Полномочных царских послов принимали в Переяславе переяславский полковник Павел Тетеря, будущий гетман царских отступников и основатель иезуитского коллегиума в Варшаве. Не мог он относиться к делу русского воссоединения сочувственно, и смотрел на него, как на неизбежное, но временное зло, — смотрел так, как в 1632 году папский нунций на уступку православникам нескольких униатских хлебов духовных. Казацким воротилам сделалось тогда холодно в Малороссии, — нагнал им холоду крымский добродий, — и они ползли к московскому царю за пазуху отогреваться.
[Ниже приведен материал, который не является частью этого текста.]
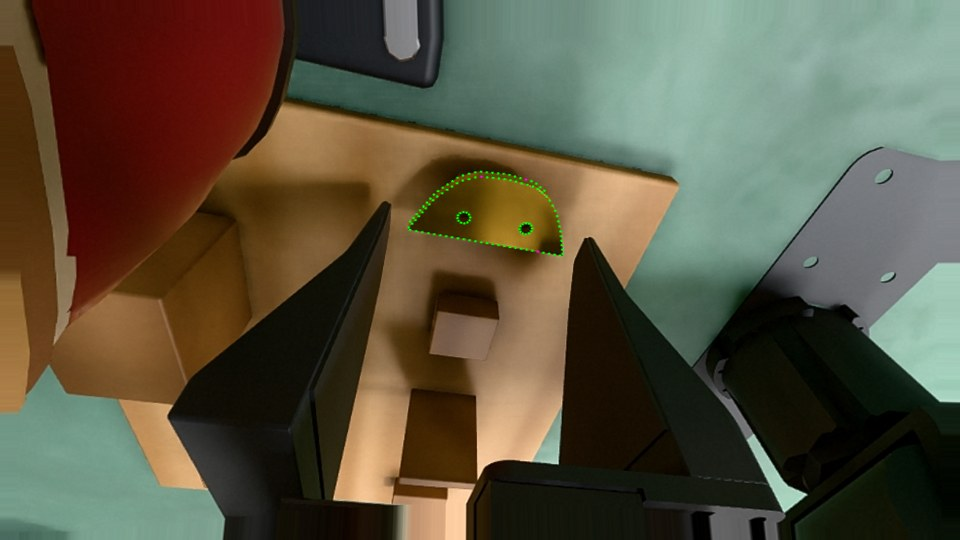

Спустя немного времени прибыл в Переяслав казацкий батько и в день, назначенный для присяги на московское подданство (8 января 1654 года), держал с главною старшиною своею тайную раду. Из этой тайной рады будущие крамольники вышли к собравшимся в Переяславе казакам. Хмельницкий произнес речь, в которой волей и неволей должен взять ноту малорусского большинства, переставшего бояться его соумышленников.
«Нельзя, видно, жить нам более без царя», говорил он и назвал четверых государей, которые готовы властвовать над Малороссией: турецкого султана, татарского хана, польского короля и московского царя, «которого» (продолжал он) «уже шесть лет мы беспрестанно умоляем быть нашим государем и обладателем». (Вместо шесть лет, Хмельницкий должен был бы сказать тридцать лет, когда бы церковная иерархия не изменила русскому чувству). «Сей-то великий царь христианский» (сказал он в заключение), «сжалившись над нестерпимым озлоблением православной церкви в нашей Малой Руси, не презрел наших шестилетних молений и склонил теперь к нам свое милостивое царское сердце».